…Наутро начались «большие гонки» по перетаскиванию оборудования в лабораторию.
– Что они такое набили в эти ящики? – Макс, пыхтя, пятился между высоких стеллажей. – Консервированные трепанги там, что ли?
– Почему трепанги? – удивился Марк, который, тяжело дыша, нёс другой конец ящика. – И почему именно консервированные?
– Я как-то грузчиком работал в магазине, – Макс, резко выдохнув, поднял ношу на грудь и задвинул её наверх. – Намучились мы тогда именно с этими трепангами.
– Вручную грузили? – поразился энтомолог. – У вас что там, каменный век?
– Да, ну! – отмахнулся Макс. – Просто хозяин был жлоб, экономил на всём. Ну, как здесь. Тоже вручную таскаем, и тоже всякую ерунду.
Он достал из кармана куртки сигареты и закурил. Марк, поморщившись, сделал шаг назад.
– Вы, что, не понимаете, как вреден никотин?
– Жить вообще вредно, от этого умирают.
Марк покосился на него. Странный народ эти русские. Он сам никогда не жил в России. Но его далёкие предки приехали именно оттуда. Потому, в семье Нобфлеров к России было традиционно тёплое отношение. Однако понять этих людей он не мог никогда. Они его одновременно восхищали и раздражали. В них всего было слишком – и безмерная отвага и спиртное совершенно дикими дозами.
Как-то раз, копаясь в архивах, он нашёл журнал издания XX века. В одной из статей рассказывалось про опрос американцев на тему «Правда и мифы о России». Результаты опроса насмешили его так, что он долго давился от хохота, ибо шуметь в библиотеке не полагалось.

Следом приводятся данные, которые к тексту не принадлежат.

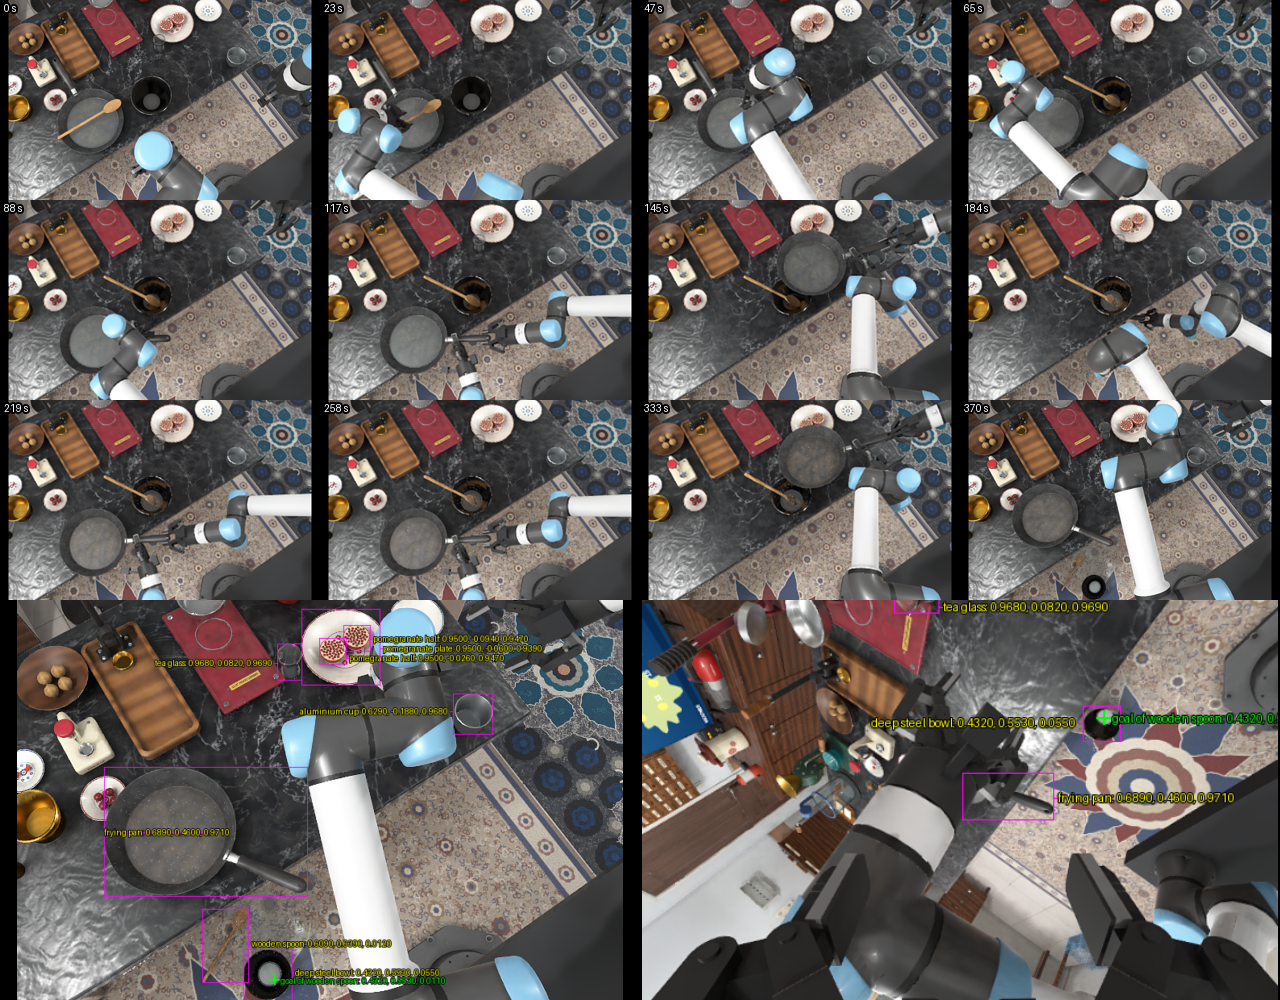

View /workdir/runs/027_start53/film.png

В то, что в России медведи ходят по улицам, верило около семидесяти процентов населения, а в то, что русские пьют одеколон – не больше двадцати. Марк знал, конечно, об истинном положении вещей, всё-таки, его родители несколько раз ездили на родину предков, но наивность американцев вполне объяснима.
Когда-то, когда Марк ещё учился в лицее, его увлекла тема Гипербореи. И, чем больше он изучал первоисточники, тем больше убеждался, что достоверной информации об этой легендарной стране нет – одни слухи. Причём, слухи, как и о русских, сплошь противоречивые. Поневоле поверишь, что арии – их далёкие предки.
– Ладно, – аккуратно потушив сигарету, вздохнул Макс. – Пошли дальше твоих трепангов таскать.
– Они не мои, – раздражённо буркнул Марк. – Я же энтомолог, а не ихтиолог.
– А в чём разница? – простодушно уставился на него русский.
Учёный страдальчески возвёл очи горе. О, боже, ну, как можно не знать таких простых вещей?
– Я энтомолог, я занимаюсь насекомыми, – терпеливо пояснил он. – Трепанги в море живут!
– Я, что, совсем, что ли? – обиделся Макс, – Они же морепродукты! Это каждый дурак знает. Морские насекомые!
– Они головоногие! – терпение без пяти минут академика стало опасно потрескивать, грозя вот-вот лопнуть. – А я энтомолог! Я занимаюсь только насекомыми!
– Значит, в ящиках, по-твоему, насекомые? – недоверчиво хмыкнул русский.
– Там биологический материал! – забыв про все подписки, брякнул Марк. – Личинки инсектоидов!
– Марк, ты сам-то понял, что сказал?
Его ухмылка окончательно вывела энтомолога из себя.
– Инсект – это насекомое! Здесь личинки генно-модифицированных богомолов. Представь богомола с тебя ростом, но с челюстями, как у термита-солдата! Ничего зверушка, а?
Сохраняя маску полного простодушия, Макс сделал вид, что представляет, но только пожал плечами.
– Только, смотри, никому об этом, – спохватился Марк, вспомнив, наконец, данную им кучу подписок о неразглашении.
– Могила, – заверил его опер, сохраняя самое серьёзное выражение лица. Внутри же он ржал, как лошадь Пржевальского.